The Pentagon is working with artificial intelligence to harness computers to autonomously hunt for Isis militants in Iraq and Syria.
The US Department of Defense (DoD) is developing neural networks to analyse thousands of hours' worth of aerial surveillance video footage from military drones. At the moment, 95% of all military drone video footage is shot by aircraft flying over Iraq and Syria as part of the campaign against the Islamic State.
Neural networks are large networks of artificially intelligent classical computers that are trained using computer algorithms to solve complex problems in a similar way to the human central nervous system, whereby different layers examine different parts of the problem and combine to produce an answer.
In the last two years, computer scientists have demonstrated that neural networks can process images to produce surprising results, such as psychedelic paintings and amazing selfie filters, or use the images to learn to recognise and detect patterns, such as recognising blurred faces from photographs, or predicting social unrest several days in advance.
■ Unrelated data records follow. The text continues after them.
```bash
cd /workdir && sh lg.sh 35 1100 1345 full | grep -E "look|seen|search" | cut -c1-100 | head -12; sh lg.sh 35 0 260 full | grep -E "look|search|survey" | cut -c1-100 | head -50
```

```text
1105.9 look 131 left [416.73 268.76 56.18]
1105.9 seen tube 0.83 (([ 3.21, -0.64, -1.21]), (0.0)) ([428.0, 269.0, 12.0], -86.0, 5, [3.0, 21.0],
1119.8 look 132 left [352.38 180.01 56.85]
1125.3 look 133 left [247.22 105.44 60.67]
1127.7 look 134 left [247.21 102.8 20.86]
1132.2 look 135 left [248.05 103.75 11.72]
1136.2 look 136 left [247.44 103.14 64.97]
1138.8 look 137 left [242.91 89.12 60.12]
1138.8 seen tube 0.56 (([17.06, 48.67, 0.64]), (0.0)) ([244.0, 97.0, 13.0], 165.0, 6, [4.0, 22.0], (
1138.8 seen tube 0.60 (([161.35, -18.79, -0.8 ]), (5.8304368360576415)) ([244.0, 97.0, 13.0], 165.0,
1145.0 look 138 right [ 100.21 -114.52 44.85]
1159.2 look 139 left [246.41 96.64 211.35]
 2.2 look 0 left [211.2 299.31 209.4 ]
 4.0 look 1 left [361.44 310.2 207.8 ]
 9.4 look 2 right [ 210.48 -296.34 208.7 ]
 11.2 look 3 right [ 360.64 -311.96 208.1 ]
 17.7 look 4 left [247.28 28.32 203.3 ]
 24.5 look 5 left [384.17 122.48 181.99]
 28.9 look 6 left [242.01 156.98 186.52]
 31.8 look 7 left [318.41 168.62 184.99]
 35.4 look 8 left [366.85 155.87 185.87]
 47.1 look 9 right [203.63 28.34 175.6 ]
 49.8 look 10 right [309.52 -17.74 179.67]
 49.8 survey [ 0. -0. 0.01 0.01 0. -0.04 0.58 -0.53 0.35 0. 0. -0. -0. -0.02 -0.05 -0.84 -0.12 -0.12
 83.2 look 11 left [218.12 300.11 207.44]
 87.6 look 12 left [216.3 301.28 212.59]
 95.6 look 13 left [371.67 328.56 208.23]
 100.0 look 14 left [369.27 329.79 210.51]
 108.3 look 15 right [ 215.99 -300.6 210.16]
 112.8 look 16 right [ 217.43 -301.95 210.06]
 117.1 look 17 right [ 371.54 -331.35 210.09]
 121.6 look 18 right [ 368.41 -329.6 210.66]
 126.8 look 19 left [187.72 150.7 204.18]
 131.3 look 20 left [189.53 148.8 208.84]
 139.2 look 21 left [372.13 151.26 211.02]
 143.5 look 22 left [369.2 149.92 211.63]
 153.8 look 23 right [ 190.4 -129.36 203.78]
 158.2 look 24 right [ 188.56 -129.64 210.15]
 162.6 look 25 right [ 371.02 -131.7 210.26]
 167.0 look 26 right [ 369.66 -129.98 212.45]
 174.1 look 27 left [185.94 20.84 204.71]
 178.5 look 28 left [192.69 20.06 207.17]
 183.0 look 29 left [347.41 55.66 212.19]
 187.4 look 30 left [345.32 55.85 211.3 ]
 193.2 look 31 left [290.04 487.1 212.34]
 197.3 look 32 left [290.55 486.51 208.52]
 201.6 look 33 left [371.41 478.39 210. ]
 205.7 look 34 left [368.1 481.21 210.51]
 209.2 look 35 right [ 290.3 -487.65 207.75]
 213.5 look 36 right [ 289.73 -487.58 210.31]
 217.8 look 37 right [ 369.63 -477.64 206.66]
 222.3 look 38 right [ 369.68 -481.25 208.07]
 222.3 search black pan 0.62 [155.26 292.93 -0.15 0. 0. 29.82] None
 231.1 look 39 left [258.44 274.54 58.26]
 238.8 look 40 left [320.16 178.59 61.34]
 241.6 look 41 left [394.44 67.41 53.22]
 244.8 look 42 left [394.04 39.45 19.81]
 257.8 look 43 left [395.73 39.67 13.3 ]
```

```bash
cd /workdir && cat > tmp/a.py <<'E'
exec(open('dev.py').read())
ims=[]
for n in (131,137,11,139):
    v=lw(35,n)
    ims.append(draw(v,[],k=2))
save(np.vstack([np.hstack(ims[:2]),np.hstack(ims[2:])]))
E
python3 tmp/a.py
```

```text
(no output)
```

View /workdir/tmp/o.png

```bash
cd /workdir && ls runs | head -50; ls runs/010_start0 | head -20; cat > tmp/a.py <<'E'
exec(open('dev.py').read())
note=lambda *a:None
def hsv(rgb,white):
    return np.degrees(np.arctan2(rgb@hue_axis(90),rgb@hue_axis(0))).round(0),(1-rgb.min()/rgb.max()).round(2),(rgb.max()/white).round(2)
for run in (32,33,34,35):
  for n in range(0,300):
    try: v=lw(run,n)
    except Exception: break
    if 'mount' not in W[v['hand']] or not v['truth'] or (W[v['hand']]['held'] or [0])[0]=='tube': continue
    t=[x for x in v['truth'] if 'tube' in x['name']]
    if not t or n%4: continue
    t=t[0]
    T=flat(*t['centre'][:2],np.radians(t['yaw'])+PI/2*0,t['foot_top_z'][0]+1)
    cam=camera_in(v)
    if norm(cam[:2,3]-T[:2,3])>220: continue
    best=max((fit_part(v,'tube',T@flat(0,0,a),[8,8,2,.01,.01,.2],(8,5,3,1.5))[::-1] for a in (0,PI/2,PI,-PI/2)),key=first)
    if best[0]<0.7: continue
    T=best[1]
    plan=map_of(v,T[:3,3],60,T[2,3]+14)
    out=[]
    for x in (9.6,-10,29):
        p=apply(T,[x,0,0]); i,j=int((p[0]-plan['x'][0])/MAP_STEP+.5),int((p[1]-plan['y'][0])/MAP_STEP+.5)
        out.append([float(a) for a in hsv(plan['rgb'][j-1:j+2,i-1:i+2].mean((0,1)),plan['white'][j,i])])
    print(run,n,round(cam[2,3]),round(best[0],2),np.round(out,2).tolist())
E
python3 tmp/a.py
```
However, it is still difficult to teach computers to think like a human, and research continues.
Humans can't keep up with the amount of drone footage
The military already has thousands of internal and external civilian intelligence analysts that work in three-man teams to scan the drone video footage for abnormal activities, but they are overwhelmed and desperately need help from machines.
"There are a thousand things we want to do with artificial intelligence, machine learning, deep learning, computer vision, but everybody has cautioned us, don't take on too much the first time you do this," the Pentagon's director for defense intelligence for warfighter support Air Force Lt Gen John N T "Jack" Shanahan told Defense One.
"You have to go after a manageable problem, solve it, show early wins and then start to open Pandora's box and go after all of these other challenges across the department."
About 60% of the footage gathered over the battlefield in these countries is benign, but there is also a possibility that some terrorist activity is being masked by clouds during bad weather conditions, so the military wants machine learning that can process the videos to see what else might be going on.
Congress still needs to approve funding
Shanahan is the head of the Algorithmic Warfare Cross Functional Team – a new team set up by the Pentagon to integrate big data and machine learning across the armed forces. So far, there have been efforts to implement computer algorithms, but now the DoD wants a unified approach deployed by the end of this year.
Since 2015, the Pentagon has been working on another similar project that aims to use AI to track and locate mobile missile launchers, like the ones that are used by North Korea. However, the computers need to analyse satellite imagery, which is much less data than military drone footage.
Before the new unit can get off the ground however, the DoD needs Congress to approve $70m (£54.2m) in funds, so that it can invest in the equipment and computer scientists needed to develop the neural networks.